Pourquoi bouddha attendait-il cette petite fille?
Un jour, Bouddha Gautam visite une ville. Toute la ville se rassemble et attend pour l'écouter, mais il continue à attendre. Il continue à regarder en arrière sur la route, attendant qu'une petite fille de 13 ans arriver. Il l'avait rencontrée sur la route et elle lui avait dit : « Attends-moi. Je vais donner cette nourriture à mon père à la ferme, mais je serai de retour dans le temps.
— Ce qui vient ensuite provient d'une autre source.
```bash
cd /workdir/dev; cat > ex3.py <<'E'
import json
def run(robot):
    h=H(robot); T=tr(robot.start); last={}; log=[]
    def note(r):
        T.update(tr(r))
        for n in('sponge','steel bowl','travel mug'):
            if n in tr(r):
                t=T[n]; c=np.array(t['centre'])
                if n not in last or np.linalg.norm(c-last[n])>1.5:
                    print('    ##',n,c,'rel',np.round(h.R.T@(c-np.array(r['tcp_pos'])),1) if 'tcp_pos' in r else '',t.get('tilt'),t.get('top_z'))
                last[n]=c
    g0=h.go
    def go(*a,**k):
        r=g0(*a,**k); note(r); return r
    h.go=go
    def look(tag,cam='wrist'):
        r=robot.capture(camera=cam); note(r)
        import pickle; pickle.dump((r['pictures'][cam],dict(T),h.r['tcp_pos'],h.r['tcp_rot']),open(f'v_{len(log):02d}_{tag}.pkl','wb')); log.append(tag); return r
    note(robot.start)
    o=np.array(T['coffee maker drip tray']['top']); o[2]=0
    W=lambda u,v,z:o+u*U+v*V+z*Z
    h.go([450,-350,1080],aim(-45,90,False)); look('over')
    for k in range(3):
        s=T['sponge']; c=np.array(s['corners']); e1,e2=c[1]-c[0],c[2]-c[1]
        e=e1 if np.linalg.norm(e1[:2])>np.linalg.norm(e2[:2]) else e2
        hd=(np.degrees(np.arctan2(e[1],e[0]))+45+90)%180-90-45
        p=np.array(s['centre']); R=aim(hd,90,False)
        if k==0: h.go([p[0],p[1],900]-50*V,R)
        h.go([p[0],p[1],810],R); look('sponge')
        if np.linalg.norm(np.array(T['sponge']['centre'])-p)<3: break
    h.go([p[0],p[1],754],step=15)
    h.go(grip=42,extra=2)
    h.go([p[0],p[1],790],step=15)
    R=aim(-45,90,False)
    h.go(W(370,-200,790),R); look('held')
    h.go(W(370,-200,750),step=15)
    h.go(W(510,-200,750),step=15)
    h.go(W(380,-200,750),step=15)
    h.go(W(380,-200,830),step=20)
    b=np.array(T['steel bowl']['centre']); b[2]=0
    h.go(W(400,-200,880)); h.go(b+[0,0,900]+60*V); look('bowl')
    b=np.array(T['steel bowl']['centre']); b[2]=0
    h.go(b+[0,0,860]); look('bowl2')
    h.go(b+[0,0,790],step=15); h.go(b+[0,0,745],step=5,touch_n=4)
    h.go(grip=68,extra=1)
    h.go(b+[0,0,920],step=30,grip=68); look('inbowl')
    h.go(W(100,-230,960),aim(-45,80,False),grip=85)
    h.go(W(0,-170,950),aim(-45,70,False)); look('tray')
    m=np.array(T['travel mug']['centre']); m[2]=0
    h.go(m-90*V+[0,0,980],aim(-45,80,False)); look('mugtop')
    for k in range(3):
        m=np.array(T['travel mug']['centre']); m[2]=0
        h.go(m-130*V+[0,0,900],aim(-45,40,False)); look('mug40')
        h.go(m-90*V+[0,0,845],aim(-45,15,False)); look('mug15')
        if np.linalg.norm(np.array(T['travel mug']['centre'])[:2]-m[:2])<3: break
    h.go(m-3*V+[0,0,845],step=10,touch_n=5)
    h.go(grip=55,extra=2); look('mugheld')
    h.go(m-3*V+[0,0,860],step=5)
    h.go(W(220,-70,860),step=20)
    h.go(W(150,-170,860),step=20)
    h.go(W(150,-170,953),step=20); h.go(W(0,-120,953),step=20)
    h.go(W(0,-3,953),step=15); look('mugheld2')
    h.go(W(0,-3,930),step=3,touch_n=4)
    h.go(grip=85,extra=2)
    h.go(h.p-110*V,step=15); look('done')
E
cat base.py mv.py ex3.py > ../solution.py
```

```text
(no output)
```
N'oublie pas, attends-moi !
Enfin, les anciens de la ville ont dit au Bouddha Gautam : « Qui attendez-vous? Tous les gens importants sont présents, vous pouvez commencer votre discours. "Bouddha a répondu -" Mais la personne pour qui je suis venu n’est pas encore présente et je dois attendre. "
Enfin, la jeune fille arrive et s’exclame : « Je suis un peu en retard, mais vous avez tenu votre promesse ! Je savais que vous tiendriez votre promesse parce que je vous attendais depuis mon premier souvenir d'enfant, quand j'ai pris conscience ... Je crois avoir eu quatre ans quand j'ai entendu votre nom. Votre nom suffisait pour sonner une cloche dans mon cœur. Et depuis lors depuis dix longues années ... j'ai attendu !!! "
Bouddha a répondu : "Vous n'avez pas attendu en vain. Vous êtes la personne qui m'a attiré dans ce village.
À la fin de son discours, cette petite fille était la seule qui allait à lui et lui dit : « Initiez-moi. J'ai attendu assez, et maintenant je veux être avec vous. "Bouddha a répondu :" Vous devez être avec moi parce que votre ville est si loin ! Je ne peux pas revenir encore et encore. La route est longue, et je vieillis !
Dans cette ville entière, pas une seule personne ne vint à lui pour être initiée à la méditation, autre que cette petite fille.
La nuit, alors qu'ils s'apprêtaient à dormir, Ananda, le principal disciple de Bouddha, demanda à Bouddha « Maître, avant de vous endormir, je voudrais vous poser une question. Ressentez-vous une certaine traction vers un certain espace ... comme une attraction magnétique ?
Bouddha a répondu : "Vous avez raison Ananda. C'est ainsi que je décide de mes voyages. Quand je sens que quelqu'un a soif ... si soif que sans moi, il n'y a pas d'autre moyen pour eux ... Je dois aller dans cette direction.
Le Maître se dirige vers le disciple et le disciple se dirige aussi vers le Maître. Tôt ou tard, ils sont tenus de se rencontrer. La réunion n'est pas du corps, la réunion n'est pas de l'esprit. La réunion est de l'âme!
C'est comme lorsque vous apportez deux lampes proches les unes des autres ; Les lampes restent séparées mais leurs flammes deviennent un.